|Androvett NewsWire: February 23, 2012: Stanford Testimony | Naming Rights | Insurance Fraud|
|February 23, 2012 11:44 am|
Potential Stanford Testimony Looms Large
Jurors in the Houston federal fraud trial against R. Allen Stanford will put a premium on what Stanford may say or do on the stand in his own defense, says local white collar criminal defense attorney and former prosecutor Philip Hilder. “If Stanford takes the stand as his defense attorney promised, then jurors will weigh everything else they’ve seen and heard against their perception of Stanford’s own credibility,” says Hilder. “The defense will hope to make him seem like a man of humble rural Texas beginnings who built an honest empire through his own hard work, while the prosecution will try to portray him as a manipulative, out-of-touch elitist who did not care about the people who lost billions of dollars in their dealings with him.” For more information, contact Mary Flood at 800-559-4534 or [email protected].

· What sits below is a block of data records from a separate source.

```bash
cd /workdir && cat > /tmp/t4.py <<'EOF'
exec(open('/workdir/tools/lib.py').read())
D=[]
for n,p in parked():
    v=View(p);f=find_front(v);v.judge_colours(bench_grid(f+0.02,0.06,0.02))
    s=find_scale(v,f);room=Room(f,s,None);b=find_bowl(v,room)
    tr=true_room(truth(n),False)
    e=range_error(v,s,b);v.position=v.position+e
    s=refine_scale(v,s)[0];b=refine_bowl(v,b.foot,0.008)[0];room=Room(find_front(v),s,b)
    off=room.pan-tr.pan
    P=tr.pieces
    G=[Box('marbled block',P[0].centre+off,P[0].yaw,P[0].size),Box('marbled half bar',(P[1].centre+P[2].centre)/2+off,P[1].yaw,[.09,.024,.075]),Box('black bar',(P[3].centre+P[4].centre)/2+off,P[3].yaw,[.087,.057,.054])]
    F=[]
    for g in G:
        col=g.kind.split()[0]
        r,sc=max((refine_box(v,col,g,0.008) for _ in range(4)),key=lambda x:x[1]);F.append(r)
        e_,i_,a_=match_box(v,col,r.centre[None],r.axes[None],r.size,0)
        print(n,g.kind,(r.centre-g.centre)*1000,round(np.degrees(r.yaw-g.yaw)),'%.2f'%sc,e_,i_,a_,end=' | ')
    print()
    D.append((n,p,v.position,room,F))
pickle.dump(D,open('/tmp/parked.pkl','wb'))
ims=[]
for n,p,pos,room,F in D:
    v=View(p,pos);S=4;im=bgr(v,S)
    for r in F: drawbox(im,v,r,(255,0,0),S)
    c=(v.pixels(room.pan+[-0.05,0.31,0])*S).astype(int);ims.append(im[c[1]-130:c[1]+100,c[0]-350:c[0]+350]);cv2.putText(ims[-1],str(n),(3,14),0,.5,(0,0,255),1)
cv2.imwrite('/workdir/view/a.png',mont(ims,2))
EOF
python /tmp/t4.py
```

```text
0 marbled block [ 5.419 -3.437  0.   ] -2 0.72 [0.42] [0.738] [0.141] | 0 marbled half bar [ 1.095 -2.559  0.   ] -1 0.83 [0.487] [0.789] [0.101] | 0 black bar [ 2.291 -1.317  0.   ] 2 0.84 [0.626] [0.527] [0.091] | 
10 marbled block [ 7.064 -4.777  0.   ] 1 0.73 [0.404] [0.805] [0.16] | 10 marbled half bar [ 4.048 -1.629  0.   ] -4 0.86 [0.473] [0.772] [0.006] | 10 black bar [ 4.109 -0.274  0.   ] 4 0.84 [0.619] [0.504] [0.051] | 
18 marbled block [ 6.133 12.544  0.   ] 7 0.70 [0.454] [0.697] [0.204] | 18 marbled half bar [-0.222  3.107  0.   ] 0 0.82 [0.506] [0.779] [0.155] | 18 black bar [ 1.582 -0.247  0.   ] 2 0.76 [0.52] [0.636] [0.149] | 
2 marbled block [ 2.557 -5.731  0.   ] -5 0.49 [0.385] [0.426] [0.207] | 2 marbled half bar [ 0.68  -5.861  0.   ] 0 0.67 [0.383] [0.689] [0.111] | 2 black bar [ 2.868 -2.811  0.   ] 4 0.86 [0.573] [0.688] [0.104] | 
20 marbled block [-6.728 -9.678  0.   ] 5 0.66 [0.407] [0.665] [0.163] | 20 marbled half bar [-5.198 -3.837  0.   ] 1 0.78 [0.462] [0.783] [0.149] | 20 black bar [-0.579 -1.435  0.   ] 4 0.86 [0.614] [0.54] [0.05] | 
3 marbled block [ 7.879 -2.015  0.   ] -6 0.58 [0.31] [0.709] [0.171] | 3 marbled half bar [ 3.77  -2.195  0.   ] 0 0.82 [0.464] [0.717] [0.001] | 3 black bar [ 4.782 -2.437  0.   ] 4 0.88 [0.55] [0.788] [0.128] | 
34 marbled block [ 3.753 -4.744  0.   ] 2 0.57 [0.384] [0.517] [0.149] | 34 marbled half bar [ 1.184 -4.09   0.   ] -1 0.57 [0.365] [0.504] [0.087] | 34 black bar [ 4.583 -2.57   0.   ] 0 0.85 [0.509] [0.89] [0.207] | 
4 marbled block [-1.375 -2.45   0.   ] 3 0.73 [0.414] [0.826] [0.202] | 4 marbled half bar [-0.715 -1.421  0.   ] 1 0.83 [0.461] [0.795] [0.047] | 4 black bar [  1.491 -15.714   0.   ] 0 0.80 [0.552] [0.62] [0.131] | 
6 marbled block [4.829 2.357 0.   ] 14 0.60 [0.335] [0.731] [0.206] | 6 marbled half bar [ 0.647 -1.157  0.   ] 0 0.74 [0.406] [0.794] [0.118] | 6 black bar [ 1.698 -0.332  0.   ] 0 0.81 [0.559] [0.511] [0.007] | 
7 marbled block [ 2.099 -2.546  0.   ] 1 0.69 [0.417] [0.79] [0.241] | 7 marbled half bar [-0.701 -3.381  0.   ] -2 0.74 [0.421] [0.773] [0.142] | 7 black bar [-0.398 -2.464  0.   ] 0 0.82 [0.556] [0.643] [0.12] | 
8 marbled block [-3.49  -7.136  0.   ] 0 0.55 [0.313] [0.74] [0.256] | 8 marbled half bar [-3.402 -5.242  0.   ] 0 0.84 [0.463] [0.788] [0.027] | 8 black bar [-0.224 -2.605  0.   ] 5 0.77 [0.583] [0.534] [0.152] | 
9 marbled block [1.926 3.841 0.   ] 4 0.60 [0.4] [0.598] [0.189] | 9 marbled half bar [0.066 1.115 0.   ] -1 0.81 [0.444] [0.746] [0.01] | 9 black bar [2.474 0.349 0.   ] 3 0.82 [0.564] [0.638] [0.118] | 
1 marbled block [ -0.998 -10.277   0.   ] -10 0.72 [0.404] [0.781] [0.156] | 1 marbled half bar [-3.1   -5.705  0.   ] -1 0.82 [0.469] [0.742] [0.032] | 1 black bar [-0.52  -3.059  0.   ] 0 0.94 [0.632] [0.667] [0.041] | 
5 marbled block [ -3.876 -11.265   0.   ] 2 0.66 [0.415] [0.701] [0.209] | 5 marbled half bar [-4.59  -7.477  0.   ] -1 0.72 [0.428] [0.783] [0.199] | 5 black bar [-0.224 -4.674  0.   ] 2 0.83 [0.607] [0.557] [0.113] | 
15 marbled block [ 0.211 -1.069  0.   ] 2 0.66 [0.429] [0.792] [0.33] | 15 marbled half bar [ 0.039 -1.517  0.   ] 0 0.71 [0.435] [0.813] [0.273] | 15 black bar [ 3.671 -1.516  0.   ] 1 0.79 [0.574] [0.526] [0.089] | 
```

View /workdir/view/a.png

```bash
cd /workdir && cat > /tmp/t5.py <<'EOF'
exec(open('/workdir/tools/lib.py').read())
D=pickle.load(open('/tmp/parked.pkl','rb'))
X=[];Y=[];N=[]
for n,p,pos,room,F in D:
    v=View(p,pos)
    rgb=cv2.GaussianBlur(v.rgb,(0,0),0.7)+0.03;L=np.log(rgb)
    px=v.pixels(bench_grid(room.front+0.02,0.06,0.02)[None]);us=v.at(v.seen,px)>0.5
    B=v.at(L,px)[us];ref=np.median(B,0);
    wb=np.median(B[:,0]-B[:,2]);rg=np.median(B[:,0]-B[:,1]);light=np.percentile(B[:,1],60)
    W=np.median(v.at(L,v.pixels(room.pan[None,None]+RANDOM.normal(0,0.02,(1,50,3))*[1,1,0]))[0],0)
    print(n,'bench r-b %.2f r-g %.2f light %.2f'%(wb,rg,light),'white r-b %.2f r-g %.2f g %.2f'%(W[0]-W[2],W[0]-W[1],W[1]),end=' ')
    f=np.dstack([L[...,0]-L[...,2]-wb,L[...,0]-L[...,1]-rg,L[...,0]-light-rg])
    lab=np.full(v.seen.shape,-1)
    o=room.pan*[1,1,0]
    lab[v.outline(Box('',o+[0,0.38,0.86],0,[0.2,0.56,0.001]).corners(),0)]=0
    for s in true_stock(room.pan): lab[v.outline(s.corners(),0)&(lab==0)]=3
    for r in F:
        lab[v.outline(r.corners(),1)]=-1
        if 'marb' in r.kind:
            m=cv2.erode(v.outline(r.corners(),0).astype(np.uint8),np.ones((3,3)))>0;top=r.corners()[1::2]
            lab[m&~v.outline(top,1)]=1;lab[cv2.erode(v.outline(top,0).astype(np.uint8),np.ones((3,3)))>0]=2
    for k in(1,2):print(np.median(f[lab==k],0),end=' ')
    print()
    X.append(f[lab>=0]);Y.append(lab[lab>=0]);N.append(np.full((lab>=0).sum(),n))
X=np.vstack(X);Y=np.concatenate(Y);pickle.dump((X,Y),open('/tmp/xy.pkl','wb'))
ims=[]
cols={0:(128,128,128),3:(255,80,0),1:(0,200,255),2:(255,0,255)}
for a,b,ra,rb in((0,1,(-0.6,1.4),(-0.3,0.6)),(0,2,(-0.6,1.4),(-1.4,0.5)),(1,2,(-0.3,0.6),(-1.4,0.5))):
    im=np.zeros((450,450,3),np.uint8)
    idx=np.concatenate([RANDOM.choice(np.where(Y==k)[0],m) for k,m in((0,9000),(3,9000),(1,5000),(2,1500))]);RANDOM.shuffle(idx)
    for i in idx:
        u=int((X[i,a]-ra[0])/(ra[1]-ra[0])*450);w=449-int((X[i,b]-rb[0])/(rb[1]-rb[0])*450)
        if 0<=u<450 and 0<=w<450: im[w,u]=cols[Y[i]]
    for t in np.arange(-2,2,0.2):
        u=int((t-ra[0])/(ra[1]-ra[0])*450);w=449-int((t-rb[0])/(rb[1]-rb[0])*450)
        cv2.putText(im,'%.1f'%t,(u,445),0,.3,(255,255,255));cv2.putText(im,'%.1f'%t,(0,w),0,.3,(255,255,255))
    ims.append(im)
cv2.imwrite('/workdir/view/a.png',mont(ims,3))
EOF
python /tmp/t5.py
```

Naming Rights Can Be Burdensome in Long Run
While Fort Worth-based American Airlines grapples with its bankruptcy reorganization, it’s uncertain what will come of the company’s long-term naming rights obligations for the American Airlines Center in Dallas and other facilities that carry the American Airlines banner. “A federal bankruptcy judge has allowed Kodak, which is embroiled in its own bankruptcy, to reject its naming rights deal for the theater in Los Angeles that hosts the Academy Awards show,” says bankruptcy attorney Mark Ralston of Dallas’ Taber, Estes, Thorne & Carr. Media reports indicate that creditors have declined to honor the remaining nine years on the Kodak Theatre naming rights contract, which amounts to $38 million in obligations. “Certainly, like any long-term contract, there is a risk that that the commitment will prove burdensome when a company buys naming rights,” says Ralston. But, as he points out, the purchase of naming rights can also result in great publicity for companies. For more information, contact Rhonda Reddick at 800-559-4534 or [email protected].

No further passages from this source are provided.